Danny found me as I was drying my eyes with an unused section of my sleeve. He moved in beside me on the bench, offered a handkerchief that I could've used 15 minutes before and held my hand. He let a few moments pass then said, "Tell me about her." And I did. For over an hour. 

History repeats itself

Many, many years later, I had bosses who were a husband and wife team of a local school uniform store. They had two young, grown children - a son and a daughter - the same as my childhood friend. Unexpectedly and without reason, their mother died. Here again, I was faced with a death so sudden and untimely that mirrored the pain of so many years ago - watching two children - in their twenties deal with the white-hot pain of loss. Everything around them felt lonely and left a huge void in their life without their mom. I loved these two remarkable women. They left behind children and even though they were considered adults, they were still new to life on their own. It never made sense why some mothers are taken away when others seem as if they do not cherish their role at all.

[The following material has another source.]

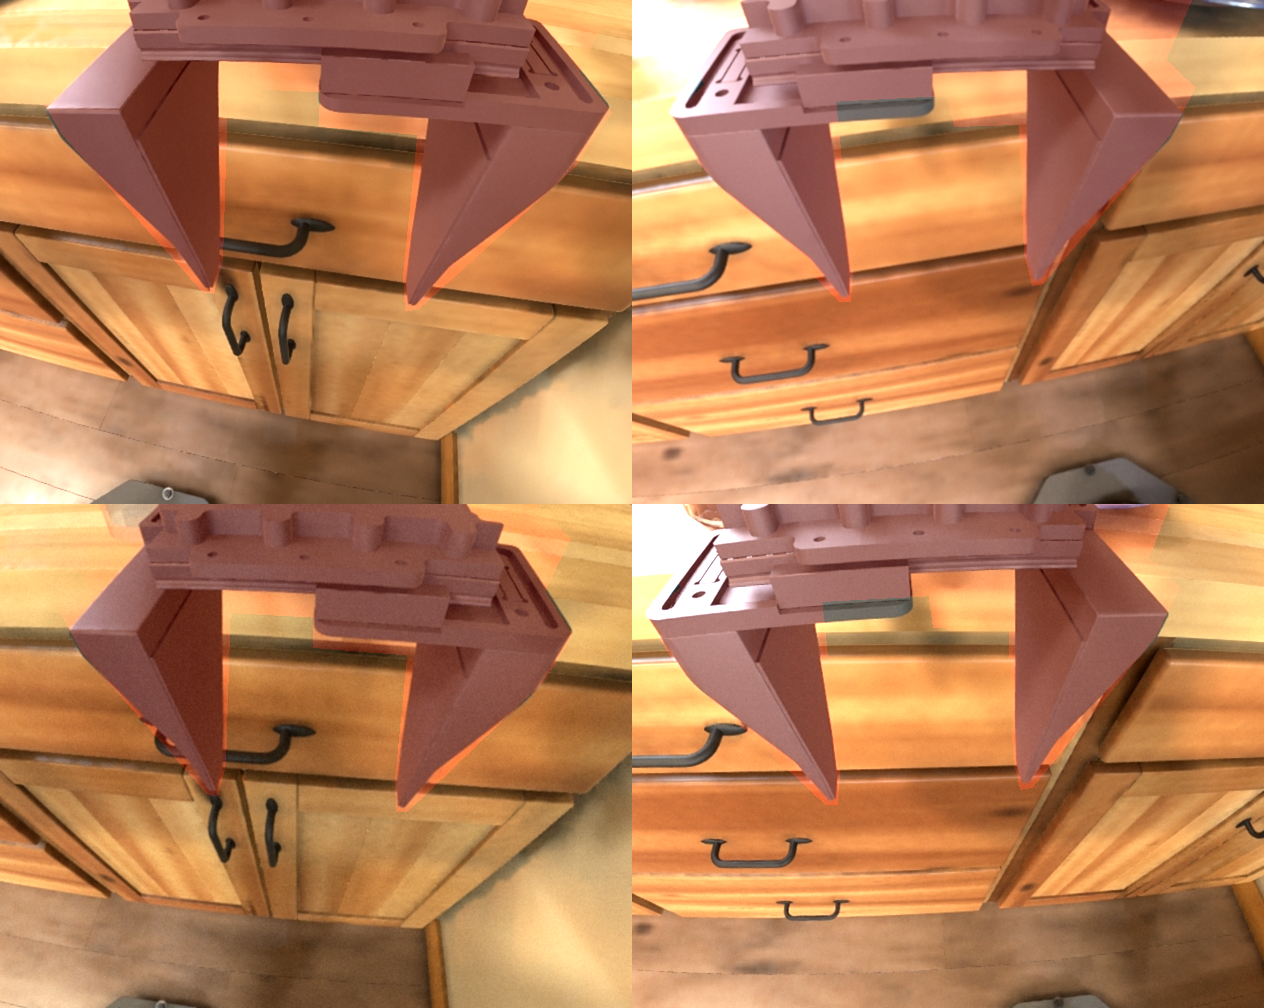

So this Mother's Day and every other Mother's Day after this one means so much to me because I treasure the gift of mothers even more. Mother's Day tangles up a web of unresolved issues and stirs a myriad of emotions, but there are three things that are the clearest to me the older I get.

I am grateful for my mother.

I am grateful that I am a mother of a boy and a girl.

I am so grateful for the mothers who did a damn fine job raising their children especially those who were only given twenty years to do it. And there was no reward of watching their children's families grow. God bless every one of you who do the best you can with your children every day that you're given. Thank you for loving your children and also the ones who claim you as a mother figure in their life. 

Happy Mother's Day.

Seeds to Share: 
Proverbs 31:28 - Her children arise and call her blessed.